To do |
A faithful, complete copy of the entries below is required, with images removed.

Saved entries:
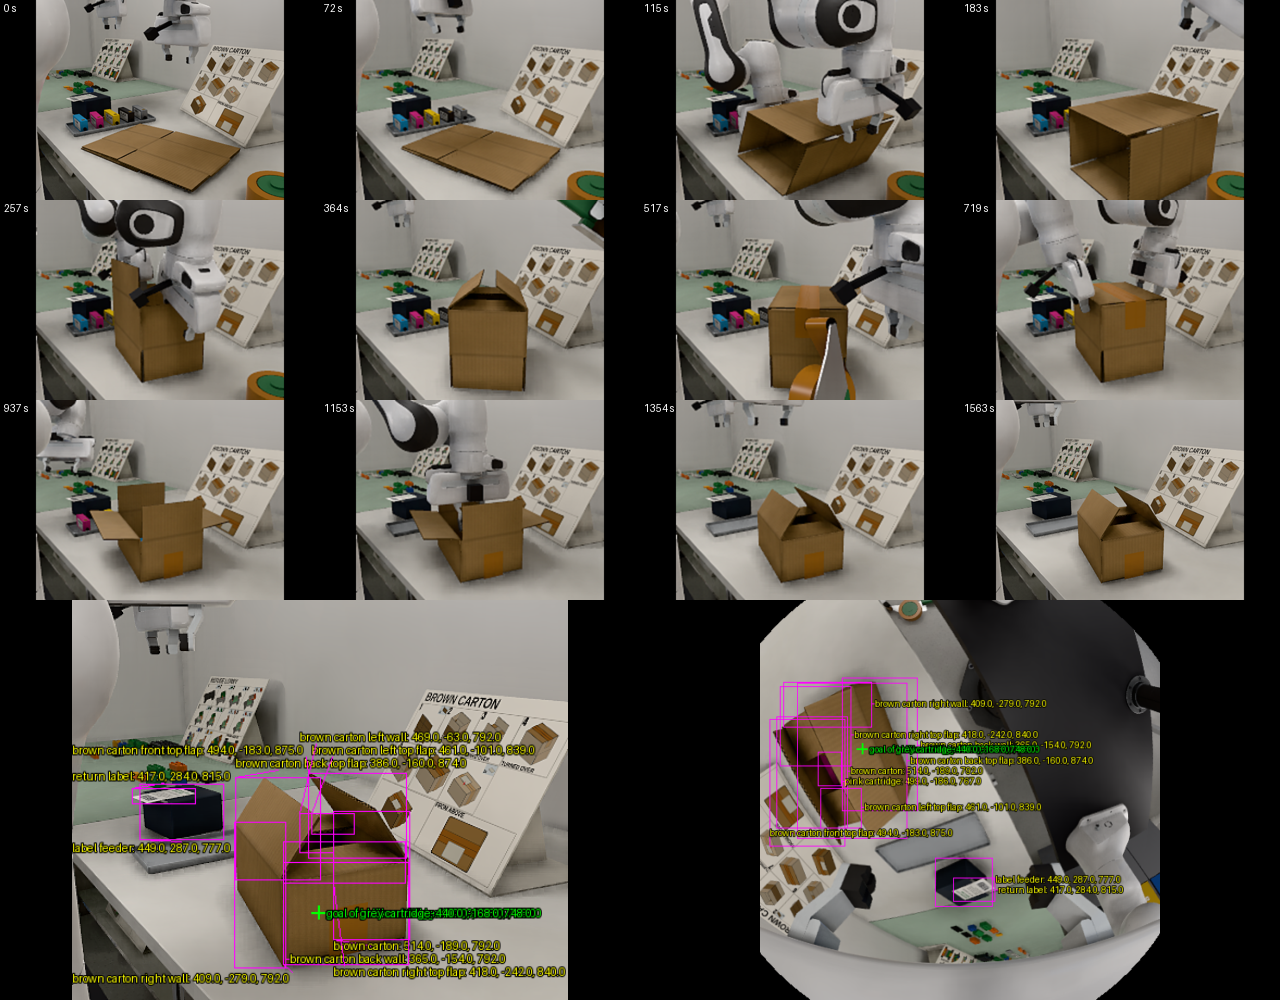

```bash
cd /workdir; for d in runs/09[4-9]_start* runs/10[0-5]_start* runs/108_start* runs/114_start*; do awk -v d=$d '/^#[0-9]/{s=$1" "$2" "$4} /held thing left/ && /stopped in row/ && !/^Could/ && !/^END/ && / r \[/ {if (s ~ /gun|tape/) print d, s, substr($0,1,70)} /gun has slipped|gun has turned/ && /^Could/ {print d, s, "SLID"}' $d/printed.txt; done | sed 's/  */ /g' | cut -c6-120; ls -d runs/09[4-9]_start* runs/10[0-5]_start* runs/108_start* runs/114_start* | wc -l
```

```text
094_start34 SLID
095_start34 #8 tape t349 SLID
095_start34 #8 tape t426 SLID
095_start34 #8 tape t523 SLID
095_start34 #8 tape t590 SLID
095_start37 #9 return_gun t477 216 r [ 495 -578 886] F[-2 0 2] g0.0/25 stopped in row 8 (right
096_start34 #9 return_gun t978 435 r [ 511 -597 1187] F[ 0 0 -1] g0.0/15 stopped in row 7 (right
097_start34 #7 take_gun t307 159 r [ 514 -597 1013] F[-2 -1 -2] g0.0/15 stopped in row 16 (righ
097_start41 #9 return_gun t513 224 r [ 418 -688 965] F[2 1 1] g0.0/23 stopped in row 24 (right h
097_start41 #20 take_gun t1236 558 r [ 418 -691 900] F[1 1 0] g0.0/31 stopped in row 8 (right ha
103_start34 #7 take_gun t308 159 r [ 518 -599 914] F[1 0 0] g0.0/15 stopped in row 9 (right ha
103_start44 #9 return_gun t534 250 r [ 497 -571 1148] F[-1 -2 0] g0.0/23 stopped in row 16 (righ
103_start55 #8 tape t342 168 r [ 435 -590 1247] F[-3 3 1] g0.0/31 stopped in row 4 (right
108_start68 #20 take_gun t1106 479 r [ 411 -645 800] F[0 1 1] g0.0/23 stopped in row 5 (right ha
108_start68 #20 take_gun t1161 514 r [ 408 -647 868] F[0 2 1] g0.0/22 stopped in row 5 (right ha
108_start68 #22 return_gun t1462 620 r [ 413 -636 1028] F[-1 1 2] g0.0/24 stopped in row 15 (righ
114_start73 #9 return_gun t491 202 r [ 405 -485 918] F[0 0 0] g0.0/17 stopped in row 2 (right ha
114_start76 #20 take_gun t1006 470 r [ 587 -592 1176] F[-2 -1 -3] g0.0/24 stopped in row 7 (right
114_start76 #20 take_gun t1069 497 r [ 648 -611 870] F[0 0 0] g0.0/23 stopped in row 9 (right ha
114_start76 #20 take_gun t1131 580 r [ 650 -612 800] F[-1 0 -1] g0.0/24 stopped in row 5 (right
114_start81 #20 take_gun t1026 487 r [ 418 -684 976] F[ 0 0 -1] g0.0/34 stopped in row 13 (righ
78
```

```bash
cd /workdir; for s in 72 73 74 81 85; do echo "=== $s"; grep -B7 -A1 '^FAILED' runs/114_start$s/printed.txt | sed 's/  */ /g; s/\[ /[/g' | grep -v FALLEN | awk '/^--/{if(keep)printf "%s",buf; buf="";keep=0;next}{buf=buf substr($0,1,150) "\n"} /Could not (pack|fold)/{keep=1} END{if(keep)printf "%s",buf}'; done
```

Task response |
```bash
cd /workdir; for d in runs/09[4-9]_start* runs/10[0-5]_start* runs/108_start* runs/114_start*; do awk -v d=$d '/^#[0-9]/{s=$1" "$2" "$4} /held thing left/ && /stopped in row/ && !/^Could/ && !/^END/ && / r \[/ {if (s ~ /gun|tape/) print d, s, substr($0,1,70)} /gun has slipped|gun has turned/ && /^Could/ {print d, s, "SLID"}' $d/printed.txt; done | sed 's/  */ /g' | cut -c6-120; ls -d runs/09[4-9]_start* runs/10[0-5]_start* runs/108_start* runs/114_start* | wc -l
```

```text
094_start34 SLID
095_start34 #8 tape t349 SLID
095_start34 #8 tape t426 SLID
095_start34 #8 tape t523 SLID
095_start34 #8 tape t590 SLID
095_start37 #9 return_gun t477 216 r [ 495 -578 886] F[-2 0 2] g0.0/25 stopped in row 8 (right
096_start34 #9 return_gun t978 435 r [ 511 -597 1187] F[ 0 0 -1] g0.0/15 stopped in row 7 (right
097_start34 #7 take_gun t307 159 r [ 514 -597 1013] F[-2 -1 -2] g0.0/15 stopped in row 16 (righ
097_start41 #9 return_gun t513 224 r [ 418 -688 965] F[2 1 1] g0.0/23 stopped in row 24 (right h
097_start41 #20 take_gun t1236 558 r [ 418 -691 900] F[1 1 0] g0.0/31 stopped in row 8 (right ha
103_start34 #7 take_gun t308 159 r [ 518 -599 914] F[1 0 0] g0.0/15 stopped in row 9 (right ha
103_start44 #9 return_gun t534 250 r [ 497 -571 1148] F[-1 -2 0] g0.0/23 stopped in row 16 (righ
103_start55 #8 tape t342 168 r [ 435 -590 1247] F[-3 3 1] g0.0/31 stopped in row 4 (right
108_start68 #20 take_gun t1106 479 r [ 411 -645 800] F[0 1 1] g0.0/23 stopped in row 5 (right ha
108_start68 #20 take_gun t1161 514 r [ 408 -647 868] F[0 2 1] g0.0/22 stopped in row 5 (right ha
108_start68 #22 return_gun t1462 620 r [ 413 -636 1028] F[-1 1 2] g0.0/24 stopped in row 15 (righ
114_start73 #9 return_gun t491 202 r [ 405 -485 918] F[0 0 0] g0.0/17 stopped in row 2 (right ha
114_start76 #20 take_gun t1006 470 r [ 587 -592 1176] F[-2 -1 -3] g0.0/24 stopped in row 7 (right
114_start76 #20 take_gun t1069 497 r [ 648 -611 870] F[0 0 0] g0.0/23 stopped in row 9 (right ha
114_start76 #20 take_gun t1131 580 r [ 650 -612 800] F[-1 0 -1] g0.0/24 stopped in row 5 (right
114_start81 #20 take_gun t1026 487 r [ 418 -684 976] F[ 0 0 -1] g0.0/34 stopped in row 13 (righ
78
```

```bash
cd /workdir; for s in 72 73 74 81 85; do echo "=== $s"; grep -B7 -A1 '^FAILED' runs/114_start$s/printed.txt | sed 's/  */ /g; s/\[ /[/g' | grep -v FALLEN | awk '/^--/{if(keep)printf "%s",buf; buf="";keep=0;next}{buf=buf substr($0,1,150) "\n"} /Could not (pack|fold)/{keep=1} END{if(keep)printf "%s",buf}'; done
```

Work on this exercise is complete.